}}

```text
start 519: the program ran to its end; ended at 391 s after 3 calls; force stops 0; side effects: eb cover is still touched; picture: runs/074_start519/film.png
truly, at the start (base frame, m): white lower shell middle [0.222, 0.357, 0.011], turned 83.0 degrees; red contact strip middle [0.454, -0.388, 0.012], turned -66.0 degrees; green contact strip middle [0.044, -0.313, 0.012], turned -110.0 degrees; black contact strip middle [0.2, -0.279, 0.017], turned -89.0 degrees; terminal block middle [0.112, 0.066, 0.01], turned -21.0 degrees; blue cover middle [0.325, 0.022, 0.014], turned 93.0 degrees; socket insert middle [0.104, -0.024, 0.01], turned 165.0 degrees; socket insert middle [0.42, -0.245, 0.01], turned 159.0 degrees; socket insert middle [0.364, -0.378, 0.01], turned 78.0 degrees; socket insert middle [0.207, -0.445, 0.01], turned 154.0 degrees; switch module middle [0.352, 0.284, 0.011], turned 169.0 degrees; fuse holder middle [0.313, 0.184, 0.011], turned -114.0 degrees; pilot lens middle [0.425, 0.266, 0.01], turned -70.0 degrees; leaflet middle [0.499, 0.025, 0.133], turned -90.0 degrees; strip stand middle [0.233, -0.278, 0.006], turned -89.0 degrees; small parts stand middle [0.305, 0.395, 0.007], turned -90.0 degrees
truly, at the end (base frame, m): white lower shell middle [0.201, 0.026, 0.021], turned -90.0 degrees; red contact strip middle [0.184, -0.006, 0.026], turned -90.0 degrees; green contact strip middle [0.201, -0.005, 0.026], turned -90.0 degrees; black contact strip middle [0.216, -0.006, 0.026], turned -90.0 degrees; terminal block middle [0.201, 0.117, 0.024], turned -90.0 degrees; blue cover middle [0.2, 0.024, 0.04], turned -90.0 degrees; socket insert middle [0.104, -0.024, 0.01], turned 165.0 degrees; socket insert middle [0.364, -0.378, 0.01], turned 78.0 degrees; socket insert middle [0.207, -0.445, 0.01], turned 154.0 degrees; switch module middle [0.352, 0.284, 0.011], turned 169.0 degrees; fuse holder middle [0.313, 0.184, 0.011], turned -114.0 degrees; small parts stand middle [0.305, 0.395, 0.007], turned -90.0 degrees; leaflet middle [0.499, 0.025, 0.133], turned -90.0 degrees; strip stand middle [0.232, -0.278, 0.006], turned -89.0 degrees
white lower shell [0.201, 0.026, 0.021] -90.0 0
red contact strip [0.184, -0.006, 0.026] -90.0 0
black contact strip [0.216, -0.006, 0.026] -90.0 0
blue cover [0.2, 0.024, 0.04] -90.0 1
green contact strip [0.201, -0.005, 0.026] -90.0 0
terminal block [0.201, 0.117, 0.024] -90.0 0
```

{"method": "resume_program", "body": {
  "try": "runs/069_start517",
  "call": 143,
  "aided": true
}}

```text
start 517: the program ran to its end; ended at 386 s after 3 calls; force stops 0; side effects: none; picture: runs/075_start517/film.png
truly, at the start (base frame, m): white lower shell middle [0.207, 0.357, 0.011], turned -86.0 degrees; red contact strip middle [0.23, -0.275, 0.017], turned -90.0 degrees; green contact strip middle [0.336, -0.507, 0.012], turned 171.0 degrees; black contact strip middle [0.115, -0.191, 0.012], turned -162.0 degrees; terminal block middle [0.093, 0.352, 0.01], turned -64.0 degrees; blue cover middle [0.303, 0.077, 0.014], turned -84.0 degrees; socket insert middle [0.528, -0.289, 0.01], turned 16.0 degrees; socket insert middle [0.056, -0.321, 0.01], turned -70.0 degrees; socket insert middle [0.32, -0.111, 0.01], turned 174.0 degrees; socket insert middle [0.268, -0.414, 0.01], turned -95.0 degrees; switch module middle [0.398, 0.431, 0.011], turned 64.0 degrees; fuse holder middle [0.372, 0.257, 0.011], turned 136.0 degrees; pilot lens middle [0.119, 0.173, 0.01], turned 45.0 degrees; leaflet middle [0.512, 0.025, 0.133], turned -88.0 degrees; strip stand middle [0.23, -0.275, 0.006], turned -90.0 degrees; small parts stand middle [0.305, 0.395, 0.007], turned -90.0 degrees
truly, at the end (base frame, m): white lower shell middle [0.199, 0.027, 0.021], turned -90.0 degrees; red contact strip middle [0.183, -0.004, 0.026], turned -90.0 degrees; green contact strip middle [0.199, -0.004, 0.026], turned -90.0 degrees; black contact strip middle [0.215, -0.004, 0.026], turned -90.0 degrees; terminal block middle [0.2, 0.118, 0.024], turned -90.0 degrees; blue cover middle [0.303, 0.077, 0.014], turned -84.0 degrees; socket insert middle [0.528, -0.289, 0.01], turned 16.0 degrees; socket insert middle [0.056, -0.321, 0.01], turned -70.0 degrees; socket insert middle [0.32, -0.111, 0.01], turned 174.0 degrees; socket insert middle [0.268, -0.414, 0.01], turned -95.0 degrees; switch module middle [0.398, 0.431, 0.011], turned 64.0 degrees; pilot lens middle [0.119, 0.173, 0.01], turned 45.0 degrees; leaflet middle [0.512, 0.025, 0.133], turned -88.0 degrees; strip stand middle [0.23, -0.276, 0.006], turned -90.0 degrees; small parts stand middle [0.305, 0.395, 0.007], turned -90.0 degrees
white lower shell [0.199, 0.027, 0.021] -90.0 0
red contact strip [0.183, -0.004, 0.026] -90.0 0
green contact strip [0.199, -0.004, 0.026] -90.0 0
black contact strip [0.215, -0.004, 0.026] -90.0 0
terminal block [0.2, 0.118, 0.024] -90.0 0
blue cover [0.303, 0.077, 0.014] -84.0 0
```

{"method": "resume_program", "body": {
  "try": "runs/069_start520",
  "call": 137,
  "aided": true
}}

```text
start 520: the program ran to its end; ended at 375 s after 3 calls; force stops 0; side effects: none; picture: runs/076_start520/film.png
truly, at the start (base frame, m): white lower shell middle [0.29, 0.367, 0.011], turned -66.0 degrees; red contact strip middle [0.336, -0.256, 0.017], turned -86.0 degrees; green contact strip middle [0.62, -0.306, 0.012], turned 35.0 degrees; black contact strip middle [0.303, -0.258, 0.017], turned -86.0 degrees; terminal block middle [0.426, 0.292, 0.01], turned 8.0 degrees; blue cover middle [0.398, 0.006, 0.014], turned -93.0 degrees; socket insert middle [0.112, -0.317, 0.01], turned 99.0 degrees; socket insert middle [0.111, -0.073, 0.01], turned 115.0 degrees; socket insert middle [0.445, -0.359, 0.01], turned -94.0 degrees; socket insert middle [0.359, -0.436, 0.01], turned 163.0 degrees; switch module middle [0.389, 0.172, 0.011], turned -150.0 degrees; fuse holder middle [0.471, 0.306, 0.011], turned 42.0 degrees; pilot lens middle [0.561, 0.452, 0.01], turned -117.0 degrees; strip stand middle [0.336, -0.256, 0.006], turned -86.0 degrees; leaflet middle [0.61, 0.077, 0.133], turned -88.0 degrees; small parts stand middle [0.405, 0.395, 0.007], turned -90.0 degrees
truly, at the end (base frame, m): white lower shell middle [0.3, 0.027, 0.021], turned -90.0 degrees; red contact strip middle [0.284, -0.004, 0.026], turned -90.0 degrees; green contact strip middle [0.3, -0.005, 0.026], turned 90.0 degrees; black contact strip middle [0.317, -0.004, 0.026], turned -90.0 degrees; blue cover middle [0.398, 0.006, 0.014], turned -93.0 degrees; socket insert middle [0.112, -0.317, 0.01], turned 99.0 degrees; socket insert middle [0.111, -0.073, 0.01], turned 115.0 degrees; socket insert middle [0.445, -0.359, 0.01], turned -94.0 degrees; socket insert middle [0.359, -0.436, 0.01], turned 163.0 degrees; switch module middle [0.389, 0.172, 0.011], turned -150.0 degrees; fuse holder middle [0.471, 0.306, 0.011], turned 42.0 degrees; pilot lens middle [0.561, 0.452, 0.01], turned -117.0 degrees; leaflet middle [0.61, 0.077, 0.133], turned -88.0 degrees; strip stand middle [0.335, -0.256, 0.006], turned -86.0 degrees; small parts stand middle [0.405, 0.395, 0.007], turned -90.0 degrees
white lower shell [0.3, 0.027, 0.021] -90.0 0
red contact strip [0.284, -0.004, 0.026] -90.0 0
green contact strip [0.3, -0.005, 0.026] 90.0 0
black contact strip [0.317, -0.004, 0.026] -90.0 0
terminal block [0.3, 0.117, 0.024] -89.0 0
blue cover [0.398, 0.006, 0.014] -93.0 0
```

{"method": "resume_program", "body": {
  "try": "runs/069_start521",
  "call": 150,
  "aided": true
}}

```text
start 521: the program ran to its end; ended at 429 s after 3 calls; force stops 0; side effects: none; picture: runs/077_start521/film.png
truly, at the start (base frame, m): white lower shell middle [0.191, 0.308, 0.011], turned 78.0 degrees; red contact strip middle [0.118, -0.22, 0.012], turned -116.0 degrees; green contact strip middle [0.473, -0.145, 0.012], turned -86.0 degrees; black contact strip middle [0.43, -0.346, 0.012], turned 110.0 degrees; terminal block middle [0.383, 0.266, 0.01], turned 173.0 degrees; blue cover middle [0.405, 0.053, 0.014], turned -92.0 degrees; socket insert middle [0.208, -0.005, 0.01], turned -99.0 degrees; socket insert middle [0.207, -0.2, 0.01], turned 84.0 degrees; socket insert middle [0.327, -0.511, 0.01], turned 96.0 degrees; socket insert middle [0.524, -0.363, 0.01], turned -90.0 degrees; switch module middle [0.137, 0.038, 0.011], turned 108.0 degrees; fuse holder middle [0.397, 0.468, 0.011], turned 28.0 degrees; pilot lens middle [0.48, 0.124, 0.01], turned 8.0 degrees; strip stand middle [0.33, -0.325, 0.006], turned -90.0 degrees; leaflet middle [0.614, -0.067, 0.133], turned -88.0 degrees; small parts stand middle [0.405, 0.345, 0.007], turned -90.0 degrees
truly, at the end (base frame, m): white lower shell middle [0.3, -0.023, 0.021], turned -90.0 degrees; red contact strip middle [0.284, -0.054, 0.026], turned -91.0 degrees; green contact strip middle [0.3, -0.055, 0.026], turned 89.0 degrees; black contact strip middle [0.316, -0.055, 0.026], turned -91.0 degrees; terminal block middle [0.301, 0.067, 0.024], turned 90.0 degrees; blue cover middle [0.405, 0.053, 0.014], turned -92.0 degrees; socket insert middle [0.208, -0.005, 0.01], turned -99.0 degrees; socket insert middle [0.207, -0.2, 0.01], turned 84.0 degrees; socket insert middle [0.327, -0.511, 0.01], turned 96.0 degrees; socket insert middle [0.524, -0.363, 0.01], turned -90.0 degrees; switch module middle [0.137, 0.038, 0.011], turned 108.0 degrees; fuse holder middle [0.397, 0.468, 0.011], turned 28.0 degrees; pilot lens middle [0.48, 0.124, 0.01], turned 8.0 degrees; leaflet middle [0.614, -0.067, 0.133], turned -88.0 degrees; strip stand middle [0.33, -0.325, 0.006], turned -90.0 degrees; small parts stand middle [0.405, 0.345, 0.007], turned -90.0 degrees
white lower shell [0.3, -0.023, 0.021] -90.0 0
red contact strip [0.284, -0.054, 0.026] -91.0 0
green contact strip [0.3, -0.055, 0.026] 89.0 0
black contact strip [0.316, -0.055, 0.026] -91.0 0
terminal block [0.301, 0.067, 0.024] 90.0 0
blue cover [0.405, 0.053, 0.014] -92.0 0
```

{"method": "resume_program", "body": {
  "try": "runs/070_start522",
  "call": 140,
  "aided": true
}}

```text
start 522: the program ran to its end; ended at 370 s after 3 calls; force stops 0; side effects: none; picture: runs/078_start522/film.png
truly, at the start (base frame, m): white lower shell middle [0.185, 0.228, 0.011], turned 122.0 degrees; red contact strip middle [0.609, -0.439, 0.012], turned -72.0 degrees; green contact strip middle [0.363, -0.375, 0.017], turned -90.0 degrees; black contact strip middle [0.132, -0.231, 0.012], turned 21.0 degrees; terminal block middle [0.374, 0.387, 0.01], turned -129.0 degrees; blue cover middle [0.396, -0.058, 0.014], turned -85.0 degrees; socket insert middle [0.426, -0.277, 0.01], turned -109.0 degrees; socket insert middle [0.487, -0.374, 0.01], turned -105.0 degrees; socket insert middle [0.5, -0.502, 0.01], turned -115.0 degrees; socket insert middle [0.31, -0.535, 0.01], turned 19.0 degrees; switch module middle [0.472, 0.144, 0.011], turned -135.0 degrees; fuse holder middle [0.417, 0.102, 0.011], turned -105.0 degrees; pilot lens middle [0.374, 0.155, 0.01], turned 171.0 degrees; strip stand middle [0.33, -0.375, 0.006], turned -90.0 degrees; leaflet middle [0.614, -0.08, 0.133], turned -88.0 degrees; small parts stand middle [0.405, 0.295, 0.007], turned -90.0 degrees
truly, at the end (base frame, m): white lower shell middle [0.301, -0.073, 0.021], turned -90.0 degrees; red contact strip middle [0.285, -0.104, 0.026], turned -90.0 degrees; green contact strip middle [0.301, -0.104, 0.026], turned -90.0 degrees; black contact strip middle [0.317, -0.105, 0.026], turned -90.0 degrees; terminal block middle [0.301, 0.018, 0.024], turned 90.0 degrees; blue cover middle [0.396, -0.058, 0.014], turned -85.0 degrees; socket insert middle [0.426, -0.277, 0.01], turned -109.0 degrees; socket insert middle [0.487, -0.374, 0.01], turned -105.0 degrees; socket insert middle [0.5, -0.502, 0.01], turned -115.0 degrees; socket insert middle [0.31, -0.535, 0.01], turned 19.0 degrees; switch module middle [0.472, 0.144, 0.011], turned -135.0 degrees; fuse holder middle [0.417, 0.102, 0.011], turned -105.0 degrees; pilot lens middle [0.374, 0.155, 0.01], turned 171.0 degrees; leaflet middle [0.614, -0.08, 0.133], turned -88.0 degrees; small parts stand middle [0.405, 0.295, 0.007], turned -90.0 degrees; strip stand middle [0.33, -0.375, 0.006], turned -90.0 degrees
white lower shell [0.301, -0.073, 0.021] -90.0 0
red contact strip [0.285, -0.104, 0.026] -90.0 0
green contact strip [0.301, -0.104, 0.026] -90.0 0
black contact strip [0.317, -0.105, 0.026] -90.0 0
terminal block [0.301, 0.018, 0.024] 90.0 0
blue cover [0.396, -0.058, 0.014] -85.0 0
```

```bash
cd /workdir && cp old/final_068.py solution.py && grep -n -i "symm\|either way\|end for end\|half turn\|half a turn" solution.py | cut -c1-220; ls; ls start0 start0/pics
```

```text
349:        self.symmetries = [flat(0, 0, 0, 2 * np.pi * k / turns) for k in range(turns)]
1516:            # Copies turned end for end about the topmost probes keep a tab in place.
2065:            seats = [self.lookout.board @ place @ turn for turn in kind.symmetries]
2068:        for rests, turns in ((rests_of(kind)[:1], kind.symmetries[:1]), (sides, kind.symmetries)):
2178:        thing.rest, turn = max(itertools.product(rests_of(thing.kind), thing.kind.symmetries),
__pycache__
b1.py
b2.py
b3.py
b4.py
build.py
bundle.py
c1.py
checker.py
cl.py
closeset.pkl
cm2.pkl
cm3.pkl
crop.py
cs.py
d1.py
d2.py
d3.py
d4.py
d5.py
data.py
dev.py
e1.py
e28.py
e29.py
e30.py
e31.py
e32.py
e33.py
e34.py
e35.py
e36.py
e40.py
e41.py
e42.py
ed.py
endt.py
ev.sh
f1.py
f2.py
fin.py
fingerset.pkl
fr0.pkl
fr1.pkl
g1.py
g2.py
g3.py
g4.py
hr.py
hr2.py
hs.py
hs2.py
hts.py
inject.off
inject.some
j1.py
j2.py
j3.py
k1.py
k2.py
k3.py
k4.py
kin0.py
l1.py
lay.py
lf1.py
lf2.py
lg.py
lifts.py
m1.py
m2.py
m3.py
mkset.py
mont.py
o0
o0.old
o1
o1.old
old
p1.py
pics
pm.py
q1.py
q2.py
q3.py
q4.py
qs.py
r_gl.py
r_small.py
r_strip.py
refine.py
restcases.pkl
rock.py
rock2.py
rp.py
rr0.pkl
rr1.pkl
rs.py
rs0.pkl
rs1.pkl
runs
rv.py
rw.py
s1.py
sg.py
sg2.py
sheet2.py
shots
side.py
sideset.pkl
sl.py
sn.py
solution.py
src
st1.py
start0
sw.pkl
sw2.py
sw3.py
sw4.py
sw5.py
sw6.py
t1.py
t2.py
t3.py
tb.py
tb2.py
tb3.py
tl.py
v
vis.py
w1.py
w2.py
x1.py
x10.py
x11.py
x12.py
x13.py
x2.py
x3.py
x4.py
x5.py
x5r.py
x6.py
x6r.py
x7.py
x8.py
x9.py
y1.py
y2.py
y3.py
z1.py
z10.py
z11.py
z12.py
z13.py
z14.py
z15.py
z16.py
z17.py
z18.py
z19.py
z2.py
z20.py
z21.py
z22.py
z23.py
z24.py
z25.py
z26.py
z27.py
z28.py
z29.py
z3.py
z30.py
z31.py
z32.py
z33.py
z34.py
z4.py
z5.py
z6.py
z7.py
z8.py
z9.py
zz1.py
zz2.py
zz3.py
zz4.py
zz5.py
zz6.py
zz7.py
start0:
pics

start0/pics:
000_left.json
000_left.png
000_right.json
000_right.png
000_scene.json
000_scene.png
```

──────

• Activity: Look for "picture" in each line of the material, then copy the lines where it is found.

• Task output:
start 519: the program ran to its end; ended at 391 s after 3 calls; force stops 0; side effects: eb cover is still touched; picture: runs/074_start519/film.png
start 517: the program ran to its end; ended at 386 s after 3 calls; force stops 0; side effects: none; picture: runs/075_start517/film.png
start 520: the program ran to its end; ended at 375 s after 3 calls; force stops 0; side effects: none; picture: runs/076_start520/film.png
start 521: the program ran to its end; ended at 429 s after 3 calls; force stops 0; side effects: none; picture: runs/077_start521/film.png
start 522: the program ran to its end; ended at 370 s after 3 calls; force stops 0; side effects: none; picture: runs/078_start522/film.png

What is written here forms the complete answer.